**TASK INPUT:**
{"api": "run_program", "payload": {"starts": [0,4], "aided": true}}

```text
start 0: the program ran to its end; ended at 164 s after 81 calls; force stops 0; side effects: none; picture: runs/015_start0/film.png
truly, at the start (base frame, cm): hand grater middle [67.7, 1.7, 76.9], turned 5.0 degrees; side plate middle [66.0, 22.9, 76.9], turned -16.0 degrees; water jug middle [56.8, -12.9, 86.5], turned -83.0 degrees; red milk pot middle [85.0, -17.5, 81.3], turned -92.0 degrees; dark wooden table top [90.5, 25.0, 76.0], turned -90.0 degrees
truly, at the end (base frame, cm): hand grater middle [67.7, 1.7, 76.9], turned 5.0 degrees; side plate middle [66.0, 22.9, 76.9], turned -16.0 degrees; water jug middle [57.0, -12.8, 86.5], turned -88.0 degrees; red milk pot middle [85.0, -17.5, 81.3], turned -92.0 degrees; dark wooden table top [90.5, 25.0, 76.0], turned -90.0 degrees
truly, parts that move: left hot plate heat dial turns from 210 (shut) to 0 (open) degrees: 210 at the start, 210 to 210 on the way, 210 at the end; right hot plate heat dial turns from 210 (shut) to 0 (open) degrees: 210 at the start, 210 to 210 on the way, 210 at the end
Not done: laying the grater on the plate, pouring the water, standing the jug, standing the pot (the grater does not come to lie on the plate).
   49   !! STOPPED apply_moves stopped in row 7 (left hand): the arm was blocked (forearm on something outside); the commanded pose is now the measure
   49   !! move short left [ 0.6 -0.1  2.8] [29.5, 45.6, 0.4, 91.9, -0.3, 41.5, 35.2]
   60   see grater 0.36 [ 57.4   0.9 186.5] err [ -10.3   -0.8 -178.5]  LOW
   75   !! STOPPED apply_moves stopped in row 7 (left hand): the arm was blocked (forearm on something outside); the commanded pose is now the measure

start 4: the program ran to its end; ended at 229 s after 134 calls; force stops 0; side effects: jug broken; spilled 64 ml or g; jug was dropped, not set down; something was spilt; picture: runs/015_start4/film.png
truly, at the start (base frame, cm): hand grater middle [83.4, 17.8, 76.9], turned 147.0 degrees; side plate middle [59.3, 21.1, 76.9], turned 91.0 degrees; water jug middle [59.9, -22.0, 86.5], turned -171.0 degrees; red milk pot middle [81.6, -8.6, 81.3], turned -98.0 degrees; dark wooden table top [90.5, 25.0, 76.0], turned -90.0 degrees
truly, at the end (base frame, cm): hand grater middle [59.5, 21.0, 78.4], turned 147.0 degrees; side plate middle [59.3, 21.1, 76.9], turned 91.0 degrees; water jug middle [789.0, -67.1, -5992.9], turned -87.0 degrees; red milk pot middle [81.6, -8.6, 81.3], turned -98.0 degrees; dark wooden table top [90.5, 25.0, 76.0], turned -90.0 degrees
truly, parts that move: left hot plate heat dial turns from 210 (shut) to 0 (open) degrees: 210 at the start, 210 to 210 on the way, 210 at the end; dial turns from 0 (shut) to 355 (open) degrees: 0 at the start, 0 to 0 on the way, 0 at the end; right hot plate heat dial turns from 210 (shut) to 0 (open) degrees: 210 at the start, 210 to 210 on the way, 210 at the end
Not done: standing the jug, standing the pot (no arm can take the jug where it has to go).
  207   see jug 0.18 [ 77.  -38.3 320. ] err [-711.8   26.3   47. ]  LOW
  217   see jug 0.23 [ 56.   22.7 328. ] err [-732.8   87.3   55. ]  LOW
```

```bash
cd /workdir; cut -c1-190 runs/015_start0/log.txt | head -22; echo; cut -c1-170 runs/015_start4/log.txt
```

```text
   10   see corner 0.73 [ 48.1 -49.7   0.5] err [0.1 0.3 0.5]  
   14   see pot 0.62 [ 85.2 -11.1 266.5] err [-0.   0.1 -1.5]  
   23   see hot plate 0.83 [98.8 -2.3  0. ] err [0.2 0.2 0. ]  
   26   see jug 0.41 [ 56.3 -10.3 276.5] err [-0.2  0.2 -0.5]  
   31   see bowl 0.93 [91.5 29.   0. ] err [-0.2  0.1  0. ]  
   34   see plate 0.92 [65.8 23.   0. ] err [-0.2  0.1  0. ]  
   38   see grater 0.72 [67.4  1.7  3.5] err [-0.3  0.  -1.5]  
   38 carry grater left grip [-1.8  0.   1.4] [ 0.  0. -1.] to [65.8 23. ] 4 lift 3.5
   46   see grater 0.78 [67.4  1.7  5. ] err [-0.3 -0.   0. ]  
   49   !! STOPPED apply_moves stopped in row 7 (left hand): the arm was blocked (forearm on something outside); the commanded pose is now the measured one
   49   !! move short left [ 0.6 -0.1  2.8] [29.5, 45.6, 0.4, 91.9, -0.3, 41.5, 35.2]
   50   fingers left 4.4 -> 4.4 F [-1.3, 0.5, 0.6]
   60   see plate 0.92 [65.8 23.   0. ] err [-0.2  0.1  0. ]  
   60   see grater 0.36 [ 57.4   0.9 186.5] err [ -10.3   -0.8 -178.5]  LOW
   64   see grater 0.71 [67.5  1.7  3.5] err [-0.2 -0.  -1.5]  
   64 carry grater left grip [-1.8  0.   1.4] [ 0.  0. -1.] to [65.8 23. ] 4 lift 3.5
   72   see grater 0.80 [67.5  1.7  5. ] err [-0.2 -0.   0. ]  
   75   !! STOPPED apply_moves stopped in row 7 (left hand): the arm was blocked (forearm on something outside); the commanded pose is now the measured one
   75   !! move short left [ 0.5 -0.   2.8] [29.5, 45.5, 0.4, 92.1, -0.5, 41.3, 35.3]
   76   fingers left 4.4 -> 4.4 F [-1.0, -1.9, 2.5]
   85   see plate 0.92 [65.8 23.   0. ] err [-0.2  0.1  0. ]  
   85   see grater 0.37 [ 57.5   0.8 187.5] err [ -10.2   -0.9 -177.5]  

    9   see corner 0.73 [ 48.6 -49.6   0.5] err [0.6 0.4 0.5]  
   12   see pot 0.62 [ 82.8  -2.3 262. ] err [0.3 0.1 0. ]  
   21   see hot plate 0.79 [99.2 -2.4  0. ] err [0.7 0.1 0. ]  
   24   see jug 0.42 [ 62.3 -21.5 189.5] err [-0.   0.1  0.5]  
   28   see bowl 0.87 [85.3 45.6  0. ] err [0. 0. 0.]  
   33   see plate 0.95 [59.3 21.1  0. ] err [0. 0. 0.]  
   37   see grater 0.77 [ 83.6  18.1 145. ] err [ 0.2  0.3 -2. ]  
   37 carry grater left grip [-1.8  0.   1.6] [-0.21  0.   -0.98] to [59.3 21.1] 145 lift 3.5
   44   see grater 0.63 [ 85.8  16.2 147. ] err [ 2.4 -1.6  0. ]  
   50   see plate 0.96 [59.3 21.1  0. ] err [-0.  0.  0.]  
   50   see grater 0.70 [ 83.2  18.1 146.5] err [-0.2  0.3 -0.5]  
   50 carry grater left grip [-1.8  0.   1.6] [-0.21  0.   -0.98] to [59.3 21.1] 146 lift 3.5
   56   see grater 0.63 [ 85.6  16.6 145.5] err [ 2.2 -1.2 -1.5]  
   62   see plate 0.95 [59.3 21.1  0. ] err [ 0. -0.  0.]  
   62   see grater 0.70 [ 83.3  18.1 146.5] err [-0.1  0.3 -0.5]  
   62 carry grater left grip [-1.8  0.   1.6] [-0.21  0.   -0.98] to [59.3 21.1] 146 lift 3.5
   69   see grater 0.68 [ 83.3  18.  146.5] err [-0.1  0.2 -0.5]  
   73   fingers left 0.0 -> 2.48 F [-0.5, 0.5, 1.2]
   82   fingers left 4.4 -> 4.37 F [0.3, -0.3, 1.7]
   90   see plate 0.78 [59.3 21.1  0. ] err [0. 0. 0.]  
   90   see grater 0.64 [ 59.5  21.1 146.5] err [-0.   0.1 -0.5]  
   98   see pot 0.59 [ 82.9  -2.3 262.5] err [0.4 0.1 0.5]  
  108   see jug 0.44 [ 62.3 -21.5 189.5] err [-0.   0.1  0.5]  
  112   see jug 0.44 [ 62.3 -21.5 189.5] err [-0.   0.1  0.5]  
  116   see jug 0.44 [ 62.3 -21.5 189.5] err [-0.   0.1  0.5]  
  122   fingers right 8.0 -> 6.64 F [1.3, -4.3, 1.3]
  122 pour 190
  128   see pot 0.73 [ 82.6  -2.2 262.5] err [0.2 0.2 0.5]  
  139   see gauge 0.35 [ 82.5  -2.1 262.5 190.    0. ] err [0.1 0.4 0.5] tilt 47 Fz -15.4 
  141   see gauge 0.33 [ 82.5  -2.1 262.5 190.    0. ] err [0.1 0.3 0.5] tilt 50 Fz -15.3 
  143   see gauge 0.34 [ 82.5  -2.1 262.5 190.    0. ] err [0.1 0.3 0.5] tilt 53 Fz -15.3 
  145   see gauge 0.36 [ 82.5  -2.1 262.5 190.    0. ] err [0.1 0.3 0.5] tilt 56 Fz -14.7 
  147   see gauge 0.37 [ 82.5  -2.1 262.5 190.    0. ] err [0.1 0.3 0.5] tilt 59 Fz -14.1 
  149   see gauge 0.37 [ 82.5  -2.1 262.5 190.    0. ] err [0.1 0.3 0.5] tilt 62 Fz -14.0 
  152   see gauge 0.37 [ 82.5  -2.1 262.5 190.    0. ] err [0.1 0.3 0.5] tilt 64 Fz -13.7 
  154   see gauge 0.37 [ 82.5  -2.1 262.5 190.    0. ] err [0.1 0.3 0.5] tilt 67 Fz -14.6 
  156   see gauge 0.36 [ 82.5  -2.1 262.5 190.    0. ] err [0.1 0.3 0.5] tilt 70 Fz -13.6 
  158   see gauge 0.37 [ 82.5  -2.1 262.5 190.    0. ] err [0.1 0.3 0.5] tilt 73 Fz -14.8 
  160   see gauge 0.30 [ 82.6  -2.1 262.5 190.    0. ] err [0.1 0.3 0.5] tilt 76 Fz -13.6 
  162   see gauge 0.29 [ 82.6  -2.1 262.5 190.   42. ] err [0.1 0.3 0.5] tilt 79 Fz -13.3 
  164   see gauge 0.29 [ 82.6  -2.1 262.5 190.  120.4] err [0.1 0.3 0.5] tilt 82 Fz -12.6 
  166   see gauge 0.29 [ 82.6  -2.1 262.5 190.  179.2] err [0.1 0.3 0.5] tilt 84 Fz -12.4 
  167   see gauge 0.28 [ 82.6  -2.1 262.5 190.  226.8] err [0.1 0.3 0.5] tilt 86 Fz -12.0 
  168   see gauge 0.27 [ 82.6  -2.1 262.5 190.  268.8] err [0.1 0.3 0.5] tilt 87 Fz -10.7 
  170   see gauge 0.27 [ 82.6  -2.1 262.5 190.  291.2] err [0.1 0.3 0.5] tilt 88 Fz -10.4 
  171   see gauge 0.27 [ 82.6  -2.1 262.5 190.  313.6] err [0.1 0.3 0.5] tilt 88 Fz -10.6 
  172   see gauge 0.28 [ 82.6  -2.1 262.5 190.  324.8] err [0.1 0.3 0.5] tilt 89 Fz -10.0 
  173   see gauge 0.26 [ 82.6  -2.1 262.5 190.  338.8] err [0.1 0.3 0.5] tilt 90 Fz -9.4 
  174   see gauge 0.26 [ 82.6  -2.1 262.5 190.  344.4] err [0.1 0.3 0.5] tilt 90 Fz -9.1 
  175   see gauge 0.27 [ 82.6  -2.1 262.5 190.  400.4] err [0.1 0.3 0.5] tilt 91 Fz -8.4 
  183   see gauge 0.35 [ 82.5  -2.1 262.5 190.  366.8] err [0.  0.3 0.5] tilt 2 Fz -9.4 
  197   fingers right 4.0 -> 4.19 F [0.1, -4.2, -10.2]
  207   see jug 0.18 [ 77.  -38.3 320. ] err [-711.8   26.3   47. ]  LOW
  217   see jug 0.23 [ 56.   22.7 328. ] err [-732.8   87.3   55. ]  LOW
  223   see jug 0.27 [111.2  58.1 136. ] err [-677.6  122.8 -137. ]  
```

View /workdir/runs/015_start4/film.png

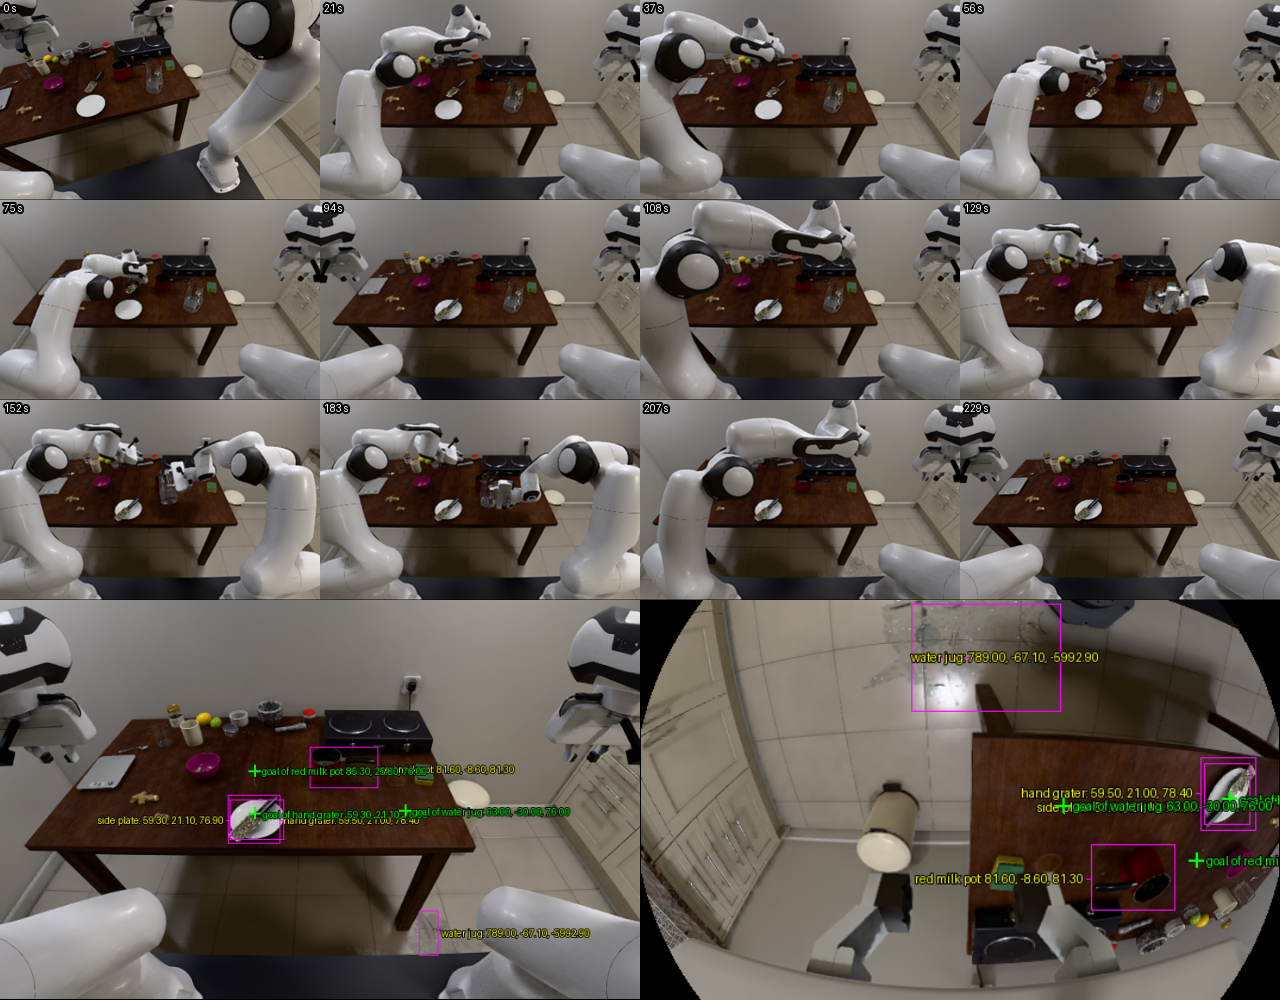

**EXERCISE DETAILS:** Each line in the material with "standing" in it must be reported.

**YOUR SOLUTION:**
Not done: laying the grater on the plate, pouring the water, standing the jug, standing the pot (the grater does not come to lie on the plate).
Not done: standing the jug, standing the pot (no arm can take the jug where it has to go).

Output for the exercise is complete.